Hydrocarbons, C9-C10, aromatics, >1% naphthalene

Administrative data

Endpoint:

sensitisation data (humans)

Type of information:

experimental study

Adequacy of study:

key study

Study period:

1987/01/12-1987/03/06

Reliability:

2 (reliable with restrictions)

Rationale for reliability incl. deficiencies:

other: Basic data given: comparable to guidelines/standards.

Justification for type of information:

Hydrocarbons, C9-C10, aromatics, >1% Naphthalene are a combination of Hydrocarbons, C9 Aromatics and Hydrocarbons, C10-C12 Aromatics. Read across data is available for Hydrocarbons, C9 Aromatics and Hydrocarbons, C10-C12 Aromatics and the worst case scenario for each end point has been presented.

Data source

Materials and methods

Type of sensitisation studied:

skin

Study type:

study with volunteers

Principles of method if other than guideline:

Dermal examinations occurred after exposures (day 1 and day 2) and then at 24, 48, and 72 hrs post exposure. Dermal irritation and damage was assessed and scored according to a modified Draize scale.

GLP compliance:

yes

Test material

Method

Ethical approval:

confirmed, but no further information available

Subjects:

Panel no.: 87-6: 26 participants completed the study

Clinical history:

A past/present medical history was obtained and a brief physical was performed for each individual. Candidates were excluded for any one of the following reasons: systemic illness which might have contra-indicated participation, skin disease, medication which might augment/supress effects of test material, participation in another sensitization study within the past 10 weeks.

Controls:

Controls were performed.

Route of administration:

dermal

Details on study design:

Phase 1: Determination of MED (Minimum Erythemogenic Dose - UVB light produced Erythemogenic Effects)
- Design: 5 sites on the back and 5 sites on the arm were exposed to UVB light for either 10, 20, 30, 40, or 50 seconds at 10 cm from the exposure site. Sites were examined at 18 and 24 hrs.

Phase II: Determination of Phototoxicty and Primary Irritancy
- Design: On each arm, 4 test sites were used with a 5th site serving as a control (no test material applied). Day 1: each testing site had 0.3 g of a 50% w/w MRD-86-823 solution applied to it and held in contact with the skin for 24 hrs under a semi-occlusive dressing. Day 2: After 24 hrs, participants returned and had 0.3 ml of a neat solution of MRD-86-823 applied to the same sites. The right arm was exposed to UVA (phototoxicity) and the left arm was not (primary irritant study), both arms were examined for irritation. Participants returned at 24, 48, and 72 hrs for an examination for dermal irritation.

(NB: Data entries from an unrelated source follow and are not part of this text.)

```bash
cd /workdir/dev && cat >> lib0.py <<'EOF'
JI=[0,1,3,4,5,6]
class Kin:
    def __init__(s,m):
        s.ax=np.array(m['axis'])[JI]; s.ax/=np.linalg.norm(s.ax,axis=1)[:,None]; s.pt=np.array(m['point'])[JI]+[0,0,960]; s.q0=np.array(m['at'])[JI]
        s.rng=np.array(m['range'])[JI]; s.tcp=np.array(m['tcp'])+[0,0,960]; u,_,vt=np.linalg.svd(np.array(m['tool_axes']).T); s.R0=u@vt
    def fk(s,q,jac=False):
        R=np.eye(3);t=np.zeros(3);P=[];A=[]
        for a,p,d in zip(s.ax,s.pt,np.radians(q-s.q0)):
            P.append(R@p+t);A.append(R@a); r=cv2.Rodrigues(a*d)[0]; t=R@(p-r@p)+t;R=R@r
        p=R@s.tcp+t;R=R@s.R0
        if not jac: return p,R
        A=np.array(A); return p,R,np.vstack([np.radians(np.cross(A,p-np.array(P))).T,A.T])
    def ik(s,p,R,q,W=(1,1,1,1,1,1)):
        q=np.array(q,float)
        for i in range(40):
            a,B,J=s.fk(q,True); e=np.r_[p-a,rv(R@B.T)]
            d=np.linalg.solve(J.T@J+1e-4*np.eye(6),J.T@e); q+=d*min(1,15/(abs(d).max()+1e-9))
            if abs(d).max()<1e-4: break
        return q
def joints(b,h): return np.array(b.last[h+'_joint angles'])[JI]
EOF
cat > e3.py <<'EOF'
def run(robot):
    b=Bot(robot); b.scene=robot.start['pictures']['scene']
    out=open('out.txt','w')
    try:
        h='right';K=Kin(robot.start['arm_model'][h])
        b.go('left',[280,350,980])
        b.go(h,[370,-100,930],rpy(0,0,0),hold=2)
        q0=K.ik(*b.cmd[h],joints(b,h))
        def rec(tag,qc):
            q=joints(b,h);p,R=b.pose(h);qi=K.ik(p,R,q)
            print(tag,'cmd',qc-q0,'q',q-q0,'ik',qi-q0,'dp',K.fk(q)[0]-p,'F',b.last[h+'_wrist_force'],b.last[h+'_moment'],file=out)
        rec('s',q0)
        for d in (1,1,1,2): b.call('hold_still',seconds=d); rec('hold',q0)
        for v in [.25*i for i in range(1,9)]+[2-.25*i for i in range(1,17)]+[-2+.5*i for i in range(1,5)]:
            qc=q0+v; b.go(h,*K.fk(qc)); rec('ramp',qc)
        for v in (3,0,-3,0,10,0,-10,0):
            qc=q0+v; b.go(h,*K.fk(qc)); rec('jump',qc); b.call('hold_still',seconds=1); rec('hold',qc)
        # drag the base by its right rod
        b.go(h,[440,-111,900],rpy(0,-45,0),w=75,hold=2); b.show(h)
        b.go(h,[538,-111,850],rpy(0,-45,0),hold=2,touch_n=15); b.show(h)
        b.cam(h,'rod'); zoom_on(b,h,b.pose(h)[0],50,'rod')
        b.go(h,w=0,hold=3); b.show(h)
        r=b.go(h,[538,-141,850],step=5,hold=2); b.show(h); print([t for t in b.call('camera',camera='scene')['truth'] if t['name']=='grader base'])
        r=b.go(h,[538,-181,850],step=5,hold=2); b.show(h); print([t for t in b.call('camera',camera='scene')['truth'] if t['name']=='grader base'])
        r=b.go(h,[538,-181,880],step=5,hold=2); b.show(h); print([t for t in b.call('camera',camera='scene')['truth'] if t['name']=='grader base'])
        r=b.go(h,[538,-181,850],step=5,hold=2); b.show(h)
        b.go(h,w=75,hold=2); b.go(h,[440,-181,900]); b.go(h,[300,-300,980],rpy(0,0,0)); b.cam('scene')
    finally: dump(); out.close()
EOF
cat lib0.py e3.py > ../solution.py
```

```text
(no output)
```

Phase III - Determination of Photocontact and Contact Allergenic Capabilities
- Design: On each side of the back, 9 test sites were used for experimental purposes with a 10th site serving as a control (no test material applied). The left side of the back was used to evaluate the irritant and contact allergenic propensities while the evaluation of photocontact allergenic propensities was performed on the right side. 0.3 g of a 30% w/w MRD-86-823 solution was used at each experimental site for the evaluation of the propensities.

Results and discussion

Results of examinations:

Phase II: Determination of Phototoxicity and Primary Irritancy
-Results: MRD-86 -823 did not elicit any effects which could be construed as a characteristic of a phototoxic propensity or of a primary irritant.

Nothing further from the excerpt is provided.